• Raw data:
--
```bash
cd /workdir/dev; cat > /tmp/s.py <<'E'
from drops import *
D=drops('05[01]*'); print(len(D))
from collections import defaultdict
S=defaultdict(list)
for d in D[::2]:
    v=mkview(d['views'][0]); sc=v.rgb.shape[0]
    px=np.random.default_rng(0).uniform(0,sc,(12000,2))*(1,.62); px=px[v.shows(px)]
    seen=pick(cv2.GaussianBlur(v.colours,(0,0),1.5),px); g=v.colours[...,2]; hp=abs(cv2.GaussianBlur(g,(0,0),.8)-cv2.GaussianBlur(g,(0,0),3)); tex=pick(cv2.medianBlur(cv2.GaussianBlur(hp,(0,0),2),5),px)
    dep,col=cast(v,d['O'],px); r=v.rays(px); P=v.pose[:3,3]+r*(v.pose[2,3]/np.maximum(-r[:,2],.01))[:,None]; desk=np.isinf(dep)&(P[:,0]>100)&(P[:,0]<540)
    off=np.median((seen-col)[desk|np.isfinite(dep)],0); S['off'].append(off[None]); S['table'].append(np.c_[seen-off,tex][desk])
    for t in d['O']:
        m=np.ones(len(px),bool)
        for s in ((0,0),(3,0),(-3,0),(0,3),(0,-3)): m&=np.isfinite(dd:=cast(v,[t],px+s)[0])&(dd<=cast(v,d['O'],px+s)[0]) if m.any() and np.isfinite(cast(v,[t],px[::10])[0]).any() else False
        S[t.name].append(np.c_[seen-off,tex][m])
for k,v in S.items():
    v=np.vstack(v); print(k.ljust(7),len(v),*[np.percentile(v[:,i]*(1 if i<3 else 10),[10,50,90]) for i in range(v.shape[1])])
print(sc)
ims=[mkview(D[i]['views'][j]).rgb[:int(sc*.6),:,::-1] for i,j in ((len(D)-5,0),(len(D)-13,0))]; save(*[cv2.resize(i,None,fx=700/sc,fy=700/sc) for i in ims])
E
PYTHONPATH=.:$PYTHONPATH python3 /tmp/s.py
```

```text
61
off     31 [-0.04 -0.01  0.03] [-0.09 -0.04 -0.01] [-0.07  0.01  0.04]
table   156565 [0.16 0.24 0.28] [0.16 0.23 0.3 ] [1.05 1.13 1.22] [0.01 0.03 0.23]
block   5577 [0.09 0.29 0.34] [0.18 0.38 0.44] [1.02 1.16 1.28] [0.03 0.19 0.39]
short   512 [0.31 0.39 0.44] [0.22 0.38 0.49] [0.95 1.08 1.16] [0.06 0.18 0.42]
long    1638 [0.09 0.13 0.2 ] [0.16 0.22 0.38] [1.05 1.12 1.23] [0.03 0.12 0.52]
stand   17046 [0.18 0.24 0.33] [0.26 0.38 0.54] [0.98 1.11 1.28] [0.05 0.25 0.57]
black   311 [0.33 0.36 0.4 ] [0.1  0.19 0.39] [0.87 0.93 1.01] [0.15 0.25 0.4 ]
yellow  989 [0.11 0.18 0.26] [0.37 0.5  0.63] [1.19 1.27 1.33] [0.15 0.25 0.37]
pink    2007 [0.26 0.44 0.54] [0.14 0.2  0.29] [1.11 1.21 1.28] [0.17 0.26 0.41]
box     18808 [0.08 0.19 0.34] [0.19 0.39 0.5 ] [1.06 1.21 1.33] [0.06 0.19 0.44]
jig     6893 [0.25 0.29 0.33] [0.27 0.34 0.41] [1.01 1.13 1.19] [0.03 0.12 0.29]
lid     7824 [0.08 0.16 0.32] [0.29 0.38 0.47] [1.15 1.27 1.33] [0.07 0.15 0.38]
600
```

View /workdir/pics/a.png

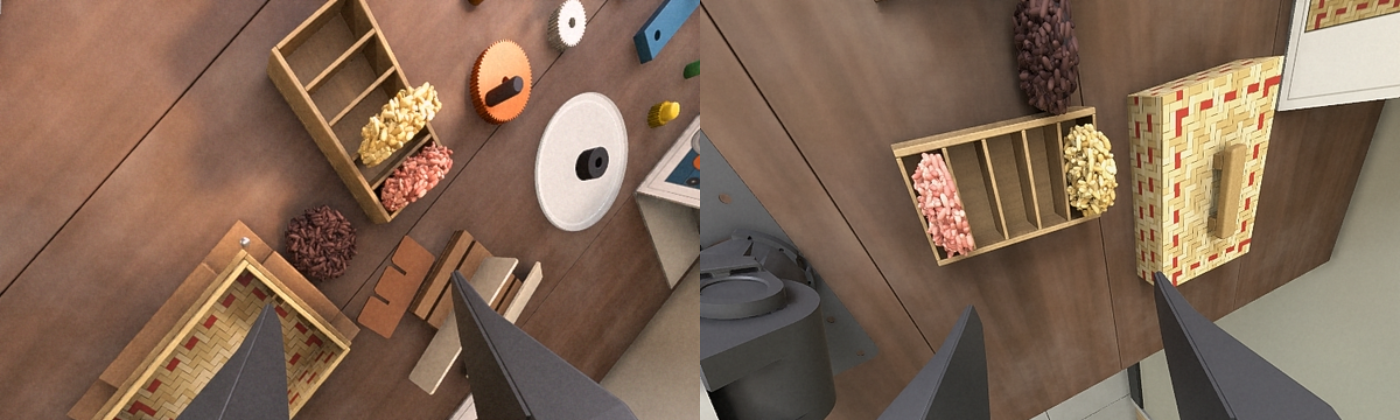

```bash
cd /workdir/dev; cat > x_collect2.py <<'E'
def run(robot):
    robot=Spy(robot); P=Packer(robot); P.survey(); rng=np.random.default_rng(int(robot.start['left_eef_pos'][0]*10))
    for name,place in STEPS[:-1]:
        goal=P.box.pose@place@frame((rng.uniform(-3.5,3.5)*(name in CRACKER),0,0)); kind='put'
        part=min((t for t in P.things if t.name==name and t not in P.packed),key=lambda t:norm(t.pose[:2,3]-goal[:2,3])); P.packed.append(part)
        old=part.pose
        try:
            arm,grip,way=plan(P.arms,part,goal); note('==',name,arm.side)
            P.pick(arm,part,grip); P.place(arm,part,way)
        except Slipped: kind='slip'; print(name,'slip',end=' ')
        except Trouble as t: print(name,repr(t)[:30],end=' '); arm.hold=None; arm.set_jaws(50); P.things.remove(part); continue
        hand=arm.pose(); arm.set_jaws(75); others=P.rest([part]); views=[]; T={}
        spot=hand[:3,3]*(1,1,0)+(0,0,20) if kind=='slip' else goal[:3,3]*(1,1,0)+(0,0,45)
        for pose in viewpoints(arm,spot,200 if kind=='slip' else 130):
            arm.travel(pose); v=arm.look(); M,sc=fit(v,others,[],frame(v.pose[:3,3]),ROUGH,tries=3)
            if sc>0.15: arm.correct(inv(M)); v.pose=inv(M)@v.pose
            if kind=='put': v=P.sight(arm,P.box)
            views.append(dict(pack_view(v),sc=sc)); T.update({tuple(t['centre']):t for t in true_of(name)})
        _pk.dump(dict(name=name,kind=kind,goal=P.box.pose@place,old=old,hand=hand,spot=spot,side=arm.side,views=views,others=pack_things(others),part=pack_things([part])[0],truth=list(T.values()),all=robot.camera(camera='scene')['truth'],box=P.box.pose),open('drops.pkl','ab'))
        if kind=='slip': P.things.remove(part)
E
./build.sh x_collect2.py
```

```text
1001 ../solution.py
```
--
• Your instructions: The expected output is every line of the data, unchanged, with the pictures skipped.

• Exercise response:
```bash
cd /workdir/dev; cat > /tmp/s.py <<'E'
from drops import *
D=drops('05[01]*'); print(len(D))
from collections import defaultdict
S=defaultdict(list)
for d in D[::2]:
    v=mkview(d['views'][0]); sc=v.rgb.shape[0]
    px=np.random.default_rng(0).uniform(0,sc,(12000,2))*(1,.62); px=px[v.shows(px)]
    seen=pick(cv2.GaussianBlur(v.colours,(0,0),1.5),px); g=v.colours[...,2]; hp=abs(cv2.GaussianBlur(g,(0,0),.8)-cv2.GaussianBlur(g,(0,0),3)); tex=pick(cv2.medianBlur(cv2.GaussianBlur(hp,(0,0),2),5),px)
    dep,col=cast(v,d['O'],px); r=v.rays(px); P=v.pose[:3,3]+r*(v.pose[2,3]/np.maximum(-r[:,2],.01))[:,None]; desk=np.isinf(dep)&(P[:,0]>100)&(P[:,0]<540)
    off=np.median((seen-col)[desk|np.isfinite(dep)],0); S['off'].append(off[None]); S['table'].append(np.c_[seen-off,tex][desk])
    for t in d['O']:
        m=np.ones(len(px),bool)
        for s in ((0,0),(3,0),(-3,0),(0,3),(0,-3)): m&=np.isfinite(dd:=cast(v,[t],px+s)[0])&(dd<=cast(v,d['O'],px+s)[0]) if m.any() and np.isfinite(cast(v,[t],px[::10])[0]).any() else False
        S[t.name].append(np.c_[seen-off,tex][m])
for k,v in S.items():
    v=np.vstack(v); print(k.ljust(7),len(v),*[np.percentile(v[:,i]*(1 if i<3 else 10),[10,50,90]) for i in range(v.shape[1])])
print(sc)
ims=[mkview(D[i]['views'][j]).rgb[:int(sc*.6),:,::-1] for i,j in ((len(D)-5,0),(len(D)-13,0))]; save(*[cv2.resize(i,None,fx=700/sc,fy=700/sc) for i in ims])
E
PYTHONPATH=.:$PYTHONPATH python3 /tmp/s.py
```

```text
61
off     31 [-0.04 -0.01  0.03] [-0.09 -0.04 -0.01] [-0.07  0.01  0.04]
table   156565 [0.16 0.24 0.28] [0.16 0.23 0.3 ] [1.05 1.13 1.22] [0.01 0.03 0.23]
block   5577 [0.09 0.29 0.34] [0.18 0.38 0.44] [1.02 1.16 1.28] [0.03 0.19 0.39]
short   512 [0.31 0.39 0.44] [0.22 0.38 0.49] [0.95 1.08 1.16] [0.06 0.18 0.42]
long    1638 [0.09 0.13 0.2 ] [0.16 0.22 0.38] [1.05 1.12 1.23] [0.03 0.12 0.52]
stand   17046 [0.18 0.24 0.33] [0.26 0.38 0.54] [0.98 1.11 1.28] [0.05 0.25 0.57]
black   311 [0.33 0.36 0.4 ] [0.1  0.19 0.39] [0.87 0.93 1.01] [0.15 0.25 0.4 ]
yellow  989 [0.11 0.18 0.26] [0.37 0.5  0.63] [1.19 1.27 1.33] [0.15 0.25 0.37]
pink    2007 [0.26 0.44 0.54] [0.14 0.2  0.29] [1.11 1.21 1.28] [0.17 0.26 0.41]
box     18808 [0.08 0.19 0.34] [0.19 0.39 0.5 ] [1.06 1.21 1.33] [0.06 0.19 0.44]
jig     6893 [0.25 0.29 0.33] [0.27 0.34 0.41] [1.01 1.13 1.19] [0.03 0.12 0.29]
lid     7824 [0.08 0.16 0.32] [0.29 0.38 0.47] [1.15 1.27 1.33] [0.07 0.15 0.38]
600
```

View /workdir/pics/a.png


```bash
cd /workdir/dev; cat > x_collect2.py <<'E'
def run(robot):
    robot=Spy(robot); P=Packer(robot); P.survey(); rng=np.random.default_rng(int(robot.start['left_eef_pos'][0]*10))
    for name,place in STEPS[:-1]:
        goal=P.box.pose@place@frame((rng.uniform(-3.5,3.5)*(name in CRACKER),0,0)); kind='put'
        part=min((t for t in P.things if t.name==name and t not in P.packed),key=lambda t:norm(t.pose[:2,3]-goal[:2,3])); P.packed.append(part)
        old=part.pose
        try:
            arm,grip,way=plan(P.arms,part,goal); note('==',name,arm.side)
            P.pick(arm,part,grip); P.place(arm,part,way)
        except Slipped: kind='slip'; print(name,'slip',end=' ')
        except Trouble as t: print(name,repr(t)[:30],end=' '); arm.hold=None; arm.set_jaws(50); P.things.remove(part); continue
        hand=arm.pose(); arm.set_jaws(75); others=P.rest([part]); views=[]; T={}
        spot=hand[:3,3]*(1,1,0)+(0,0,20) if kind=='slip' else goal[:3,3]*(1,1,0)+(0,0,45)
        for pose in viewpoints(arm,spot,200 if kind=='slip' else 130):
            arm.travel(pose); v=arm.look(); M,sc=fit(v,others,[],frame(v.pose[:3,3]),ROUGH,tries=3)
            if sc>0.15: arm.correct(inv(M)); v.pose=inv(M)@v.pose
            if kind=='put': v=P.sight(arm,P.box)
            views.append(dict(pack_view(v),sc=sc)); T.update({tuple(t['centre']):t for t in true_of(name)})
        _pk.dump(dict(name=name,kind=kind,goal=P.box.pose@place,old=old,hand=hand,spot=spot,side=arm.side,views=views,others=pack_things(others),part=pack_things([part])[0],truth=list(T.values()),all=robot.camera(camera='scene')['truth'],box=P.box.pose),open('drops.pkl','ab'))
        if kind=='slip': P.things.remove(part)
E
./build.sh x_collect2.py
```

```text
1001 ../solution.py
```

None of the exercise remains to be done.